Wheat struggled this week from expectations for an increase in U.S. winter wheat acres this fall. As of the Aug. 24 close, the base insurance price for winter wheat is at $7.13 versus $4.90 last year. This will attract winter wheat acres. Spring wheat is going to have to attract acres as the market attempts to build stocks back up as well. But that rally likely won’t come until spring. For spring wheat, the harvest price is estimated at $9.21 versus the base price of $6.53. The official harvest price will be released at the beginning of September.
Weather will continue to play a role in market direction. As of Aug. 24, the next seven to 10 day forecast has slightly below average temps for the Northern Plains. To top that off, rain is starting to become a little more frequent as there are three more chances this week. The six to 10 day forecast is showing below normal temps for North Dakota but above to much above normal temps for the rest of the major growing regions of the U.S. Precip is expected to be above to much above normal.
Stats Canada’s next report will be out on Aug. 30. The average trade estimates for Canada’s 2021 production are: All Wheat: 22.6 million metric tons versus 35.2 million metric tons last year and versus USDA’s 24 million metric ton estimate. Hard red spring wheat production is estimated at 15.9 million metric tons versus 25.8 million metric tons last year. Durum production is estimated at 4.1 million metric tons versus 6.6 million metric tons last year. Canola production is estimated at 14.1 million metric tons versus 18.7 million metric tons last year and versus USDA’s 16 million metric tons. Canola production of 14.1 million metric tons, if realized, would be a nine-year low.

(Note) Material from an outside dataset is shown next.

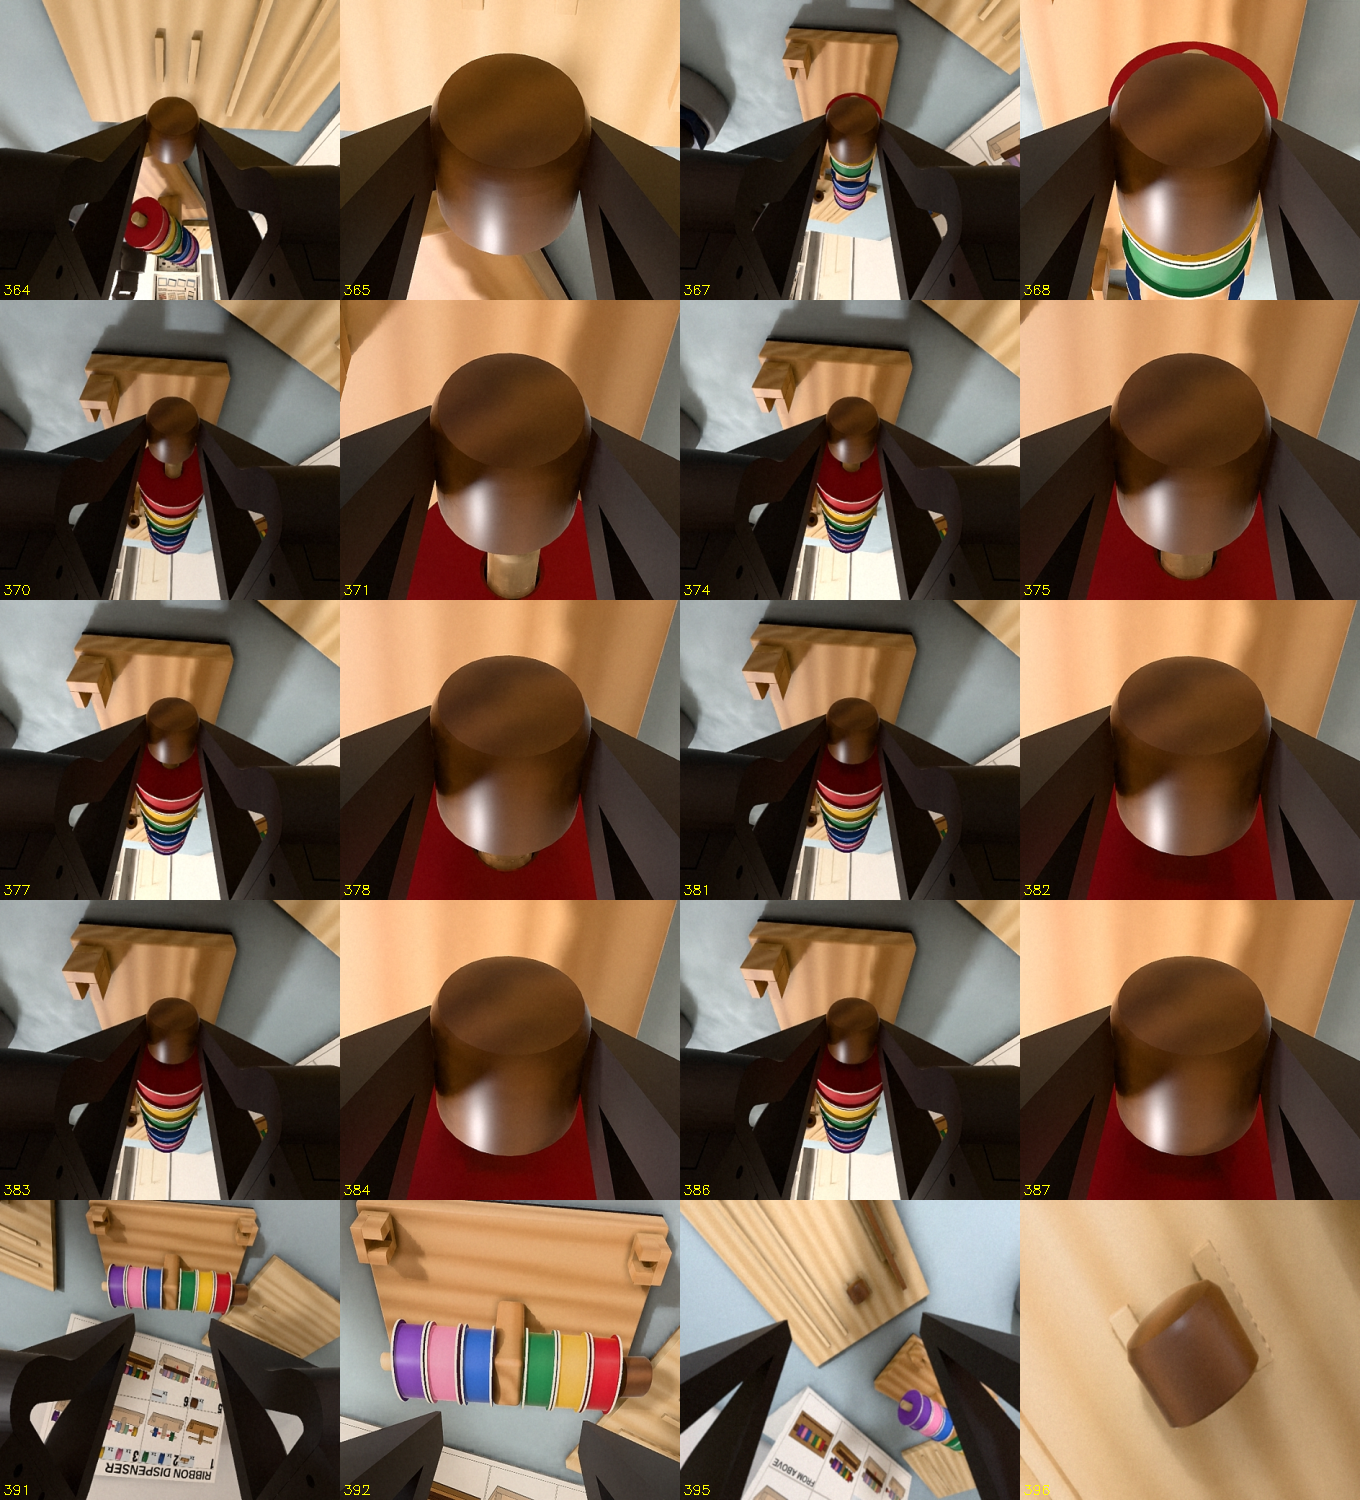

Cattle were able to gap higher at the start of trading the last week of August with most of the support coming from a friendly August Cattle on Feed report. The report showed lower cattle in feedlots than expected and the lowest number on feed in four years. July’s Cold Storage report was also friendly. At the end of July there was 401.3 million pounds of beef in freezers, 9% less than last year and 12% lower than the five-year average. Reports have fourth quarter beef production dropping 1% from last year and at a three-year low. To add to the friendliness, slaughter weights continue to decline with steer weights 10 pounds lower than last year and heifers slaughter weights running 15 pounds lower than last year. Technically the bull run in the cattle market that started the end of October 2020 and is still going. But it might be starting to mature.
A record setting session in the S&P 500 and Nasdaq will continue to pull money out of the grains. The one concern traders have is the Jackson Hole meeting. The Federal Reserve is holding their Jackson Hole meeting virtually and traders are sitting on the edge of their seats to see what the Federal Reserve says about the quantitative easing program.